ほとんど舞台でしかお目にかかれないしテレビでは脇役ばかりというわけで。
そして、古谷実原作コミックを1度も読んだことの無い私としては、純粋に役者たちの演技と吉田恵輔監督の新作という観点での感想になると思います。
と言ってはみましたが、ただ単に面白ければいいくらいの感覚で見に行って参りました。
あらすじ
「なにも起こらない日々」に焦りを感じながら、ビル清掃会社のパートタイマーとして働く岡田(濱田岳)。同僚の安藤(ムロツヨシ)に、想いを寄せるユカ(佐津川愛美)との恋のキューピット役を頼まれ、ユカが働くカフェに向かうと、そこで高校時代の同級生・森田正一(森田剛)と出会う。

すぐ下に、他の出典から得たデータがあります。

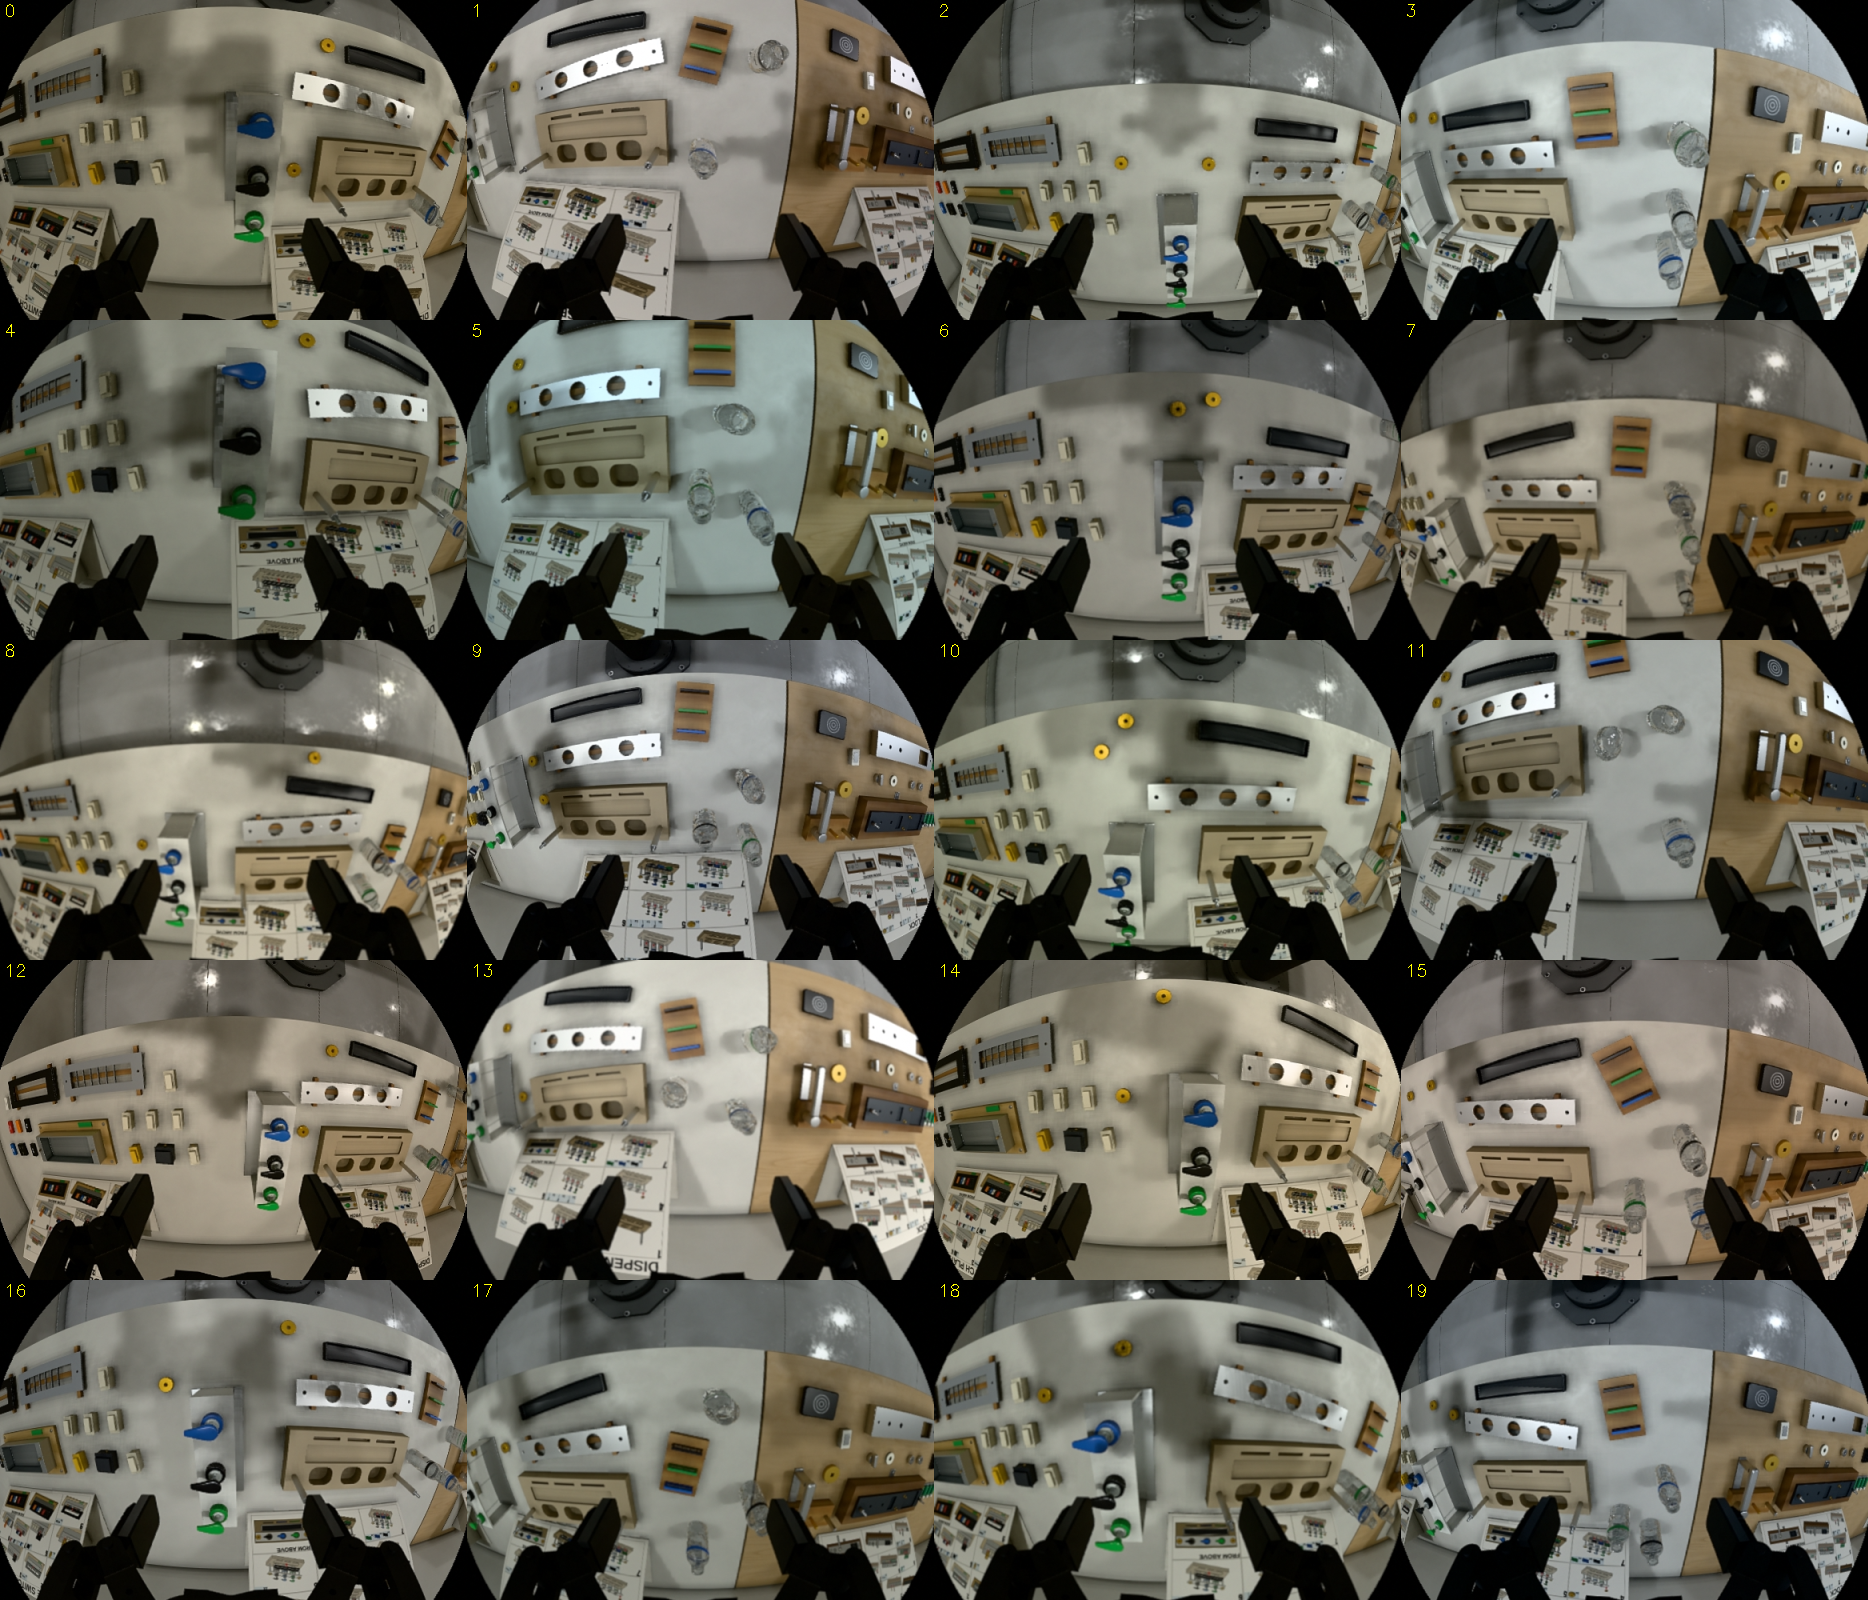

ユカから、森田にストーキングされていると知らされた岡田は、高校時代、過酷ないじめを受けていた森田に対して、不穏な気持ちを抱くが・・・。岡田とユカ、そして友人の安藤らの恋や性に悩む平凡な日常。ユカをつけ狙い、次々と殺人を重ねるサイコキラー森田正一の絶望。今、2つの物語が危険に交錯する。(HPより抜粋)
監督
監督は自ら脚本も手がけるという吉田恵輔。
最近の若手映画監督って演出や作風に独特のユルさが必ずある気がして。監督もその一人だなぁと。すべて見たわけではないですがそんな感じがします。基本、人間の情けない部分とかダメな所を人間同士が支えあうような作品が多い気がします。そして、程よくエロスがあるw
で、今作ではそんな監督お得意のユルさに加えて今まで見られなかった鋭さが加わってくるので監督の新たな試みに期待です。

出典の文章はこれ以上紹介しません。